Overtime Collective Actions Dealt A Major Blow By The U.S. Supreme Court
Yesterday, the U.S. Supreme Court found that a plaintiff could not maintain a collective action under the Fair Labor Standards Act (FLSA) when her former employer had offered her full monetary relief in an offer of judgment under the Federal Rules of Civil Procedure. In a surprising 5-4 decision in Genesis HealthCare Corp. v. Symczyk, the Court rejected the plaintiff’s arguments that the employer’s tactics allowed employers an unfair means of “picking off” named plaintiffs to defeat collective actions.

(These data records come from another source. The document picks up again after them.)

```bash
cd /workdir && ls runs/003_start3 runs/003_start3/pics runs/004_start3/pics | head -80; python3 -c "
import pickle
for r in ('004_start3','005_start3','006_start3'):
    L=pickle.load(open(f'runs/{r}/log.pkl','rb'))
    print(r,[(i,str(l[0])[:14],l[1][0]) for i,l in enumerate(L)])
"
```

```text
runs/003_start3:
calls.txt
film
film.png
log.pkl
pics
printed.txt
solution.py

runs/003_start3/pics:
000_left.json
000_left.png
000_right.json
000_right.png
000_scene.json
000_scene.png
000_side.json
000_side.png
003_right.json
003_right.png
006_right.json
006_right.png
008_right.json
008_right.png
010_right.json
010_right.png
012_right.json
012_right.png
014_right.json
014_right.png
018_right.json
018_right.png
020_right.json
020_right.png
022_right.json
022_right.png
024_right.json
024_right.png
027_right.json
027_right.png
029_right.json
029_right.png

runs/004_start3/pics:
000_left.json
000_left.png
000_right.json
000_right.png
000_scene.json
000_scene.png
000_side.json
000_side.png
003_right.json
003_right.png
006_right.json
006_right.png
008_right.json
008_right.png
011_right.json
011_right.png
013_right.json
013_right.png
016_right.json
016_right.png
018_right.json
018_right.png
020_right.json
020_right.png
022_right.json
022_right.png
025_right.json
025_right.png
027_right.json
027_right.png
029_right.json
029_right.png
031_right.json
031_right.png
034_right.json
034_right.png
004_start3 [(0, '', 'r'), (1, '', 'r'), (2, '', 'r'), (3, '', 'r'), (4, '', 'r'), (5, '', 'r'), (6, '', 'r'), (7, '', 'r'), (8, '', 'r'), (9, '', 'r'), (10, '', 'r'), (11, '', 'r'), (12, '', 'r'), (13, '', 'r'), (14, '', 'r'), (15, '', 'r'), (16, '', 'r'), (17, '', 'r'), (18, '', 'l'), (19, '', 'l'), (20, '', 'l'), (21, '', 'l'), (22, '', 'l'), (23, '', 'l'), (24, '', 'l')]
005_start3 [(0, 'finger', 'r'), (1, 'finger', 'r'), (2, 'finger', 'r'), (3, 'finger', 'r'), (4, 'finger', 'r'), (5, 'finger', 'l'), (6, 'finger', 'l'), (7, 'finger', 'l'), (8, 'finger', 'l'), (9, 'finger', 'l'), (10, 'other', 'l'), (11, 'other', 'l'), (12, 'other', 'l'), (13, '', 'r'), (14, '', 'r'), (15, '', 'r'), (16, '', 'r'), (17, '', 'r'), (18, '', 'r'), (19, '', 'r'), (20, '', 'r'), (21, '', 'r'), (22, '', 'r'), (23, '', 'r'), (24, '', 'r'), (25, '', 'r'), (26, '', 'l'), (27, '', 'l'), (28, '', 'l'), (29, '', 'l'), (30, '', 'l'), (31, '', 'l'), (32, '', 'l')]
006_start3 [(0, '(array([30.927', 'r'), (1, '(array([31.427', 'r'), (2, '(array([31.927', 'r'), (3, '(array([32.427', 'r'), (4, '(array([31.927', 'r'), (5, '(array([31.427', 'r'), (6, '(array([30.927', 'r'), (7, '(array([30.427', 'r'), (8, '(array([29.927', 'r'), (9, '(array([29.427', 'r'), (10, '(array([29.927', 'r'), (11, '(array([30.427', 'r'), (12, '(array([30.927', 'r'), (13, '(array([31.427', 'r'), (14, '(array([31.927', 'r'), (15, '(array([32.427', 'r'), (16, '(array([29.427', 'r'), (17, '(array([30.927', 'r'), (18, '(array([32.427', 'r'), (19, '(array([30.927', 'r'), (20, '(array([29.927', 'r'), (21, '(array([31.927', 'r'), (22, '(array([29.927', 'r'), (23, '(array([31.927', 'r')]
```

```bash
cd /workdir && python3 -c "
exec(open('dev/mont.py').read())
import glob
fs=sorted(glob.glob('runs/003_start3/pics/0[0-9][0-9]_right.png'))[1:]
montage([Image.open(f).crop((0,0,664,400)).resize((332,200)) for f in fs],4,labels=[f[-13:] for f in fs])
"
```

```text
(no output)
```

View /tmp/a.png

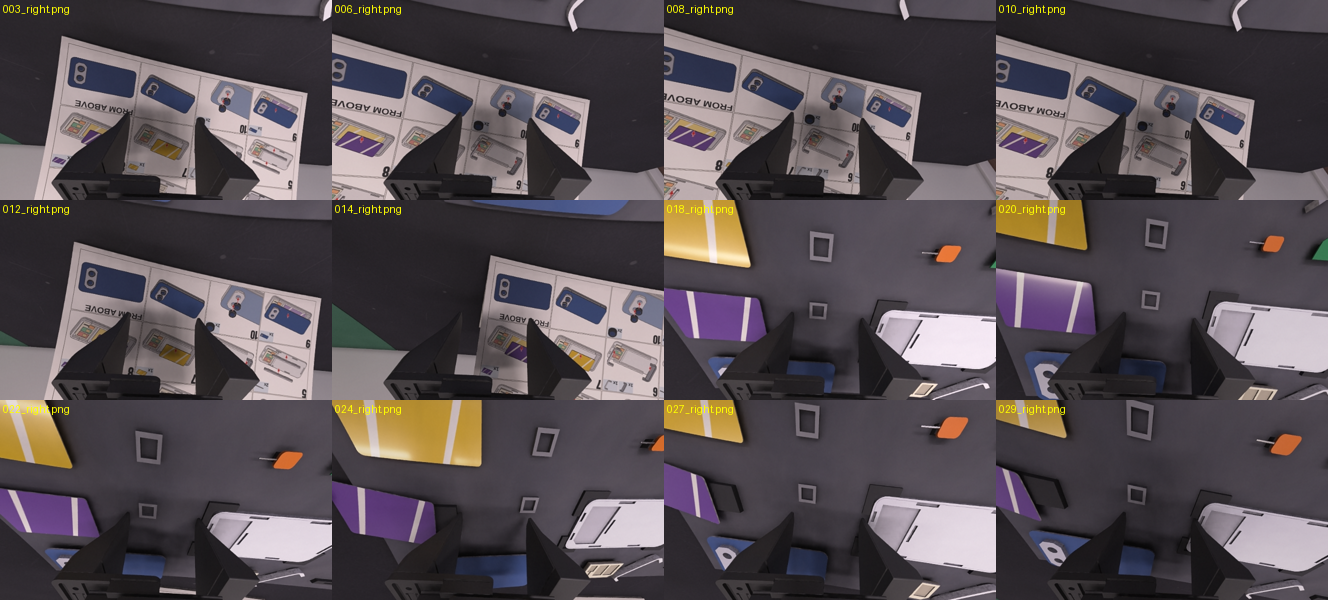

A bit of background. Unlike Calfiornia state law, the FLSA does not allow for class actions where class members are presumed to be “in” unless they “opt out,” but rather only permits a “collective action” where “similarly situated” employees “opt in” after notice. In this case, the plaintiff claimed that she and a group of similarly situated employees were not paid for time that they worked during meal breaks. Ordinarily in a collective action under the FLSA, the court must determine that there are “similarly situated” employees before sending out an “opt in” notice. In this case, before doing so, the employer made an Offer of Judgment to the single named plaintiff of the full amount of damages she had individually.
In federal court, offers of judgment under Rule 68 operate very much like they do in state court under Cal. Code of Civ. Pro. 998. Specifically, the rule allows defendants to make offers to have judgment in a certain amount entered against them and exposes a non-accepting plaintiff to exposure for certain post-offer costs. The plaintiff here, however, rejected the offer, but the trial court still entered judgment on the case, effectively extinguishing the possibility of a continued “collective action”
The U.S. Supreme Court approved of the lower court’s action. It found that there was no “actual controversy” because the individual named plaintiff had been offered full relief which made her whole. As a result, she no longer had a “personal stake” in the litigation and could not pursue it on behalf of the “similarly situated” employees.
To be sure, that is an amazing ruling. And it required some sleight of hand to get there. In reaching that decision, the majority skirted the issue of whether the case had been made “moot” by virtue of the unaccepted offer of judgment. Instead,the Court specifically declined to reach the issue and found that the plaintiff had waived it by not challenging the lower court’s ruling that the issue was moot. Having said that, the majority did cite to a number of decisions which have found just that and the dissent even acknowledged that “a court has discretion to halt a lawsuit by entering judgment for the plaintiff when the defendant unconditionally surrenders.”
This decision potentially gives employers a powerful tool to combat collective actions under the FLSA. But, argulably, it leaves more questions unanswered than answered. For example, what effect, if any, will the decision have on class actions where it may be argued that a potential class of employees have a stake in the outcome? Likewise, if the plaintiff seeks injunctive relief will that operate as a bar to an offer of monetary judgment that would otherwise make her whole?
Undoubtedly, the courts will answer these and other questions in the coming years. We will keep you posted on those developments.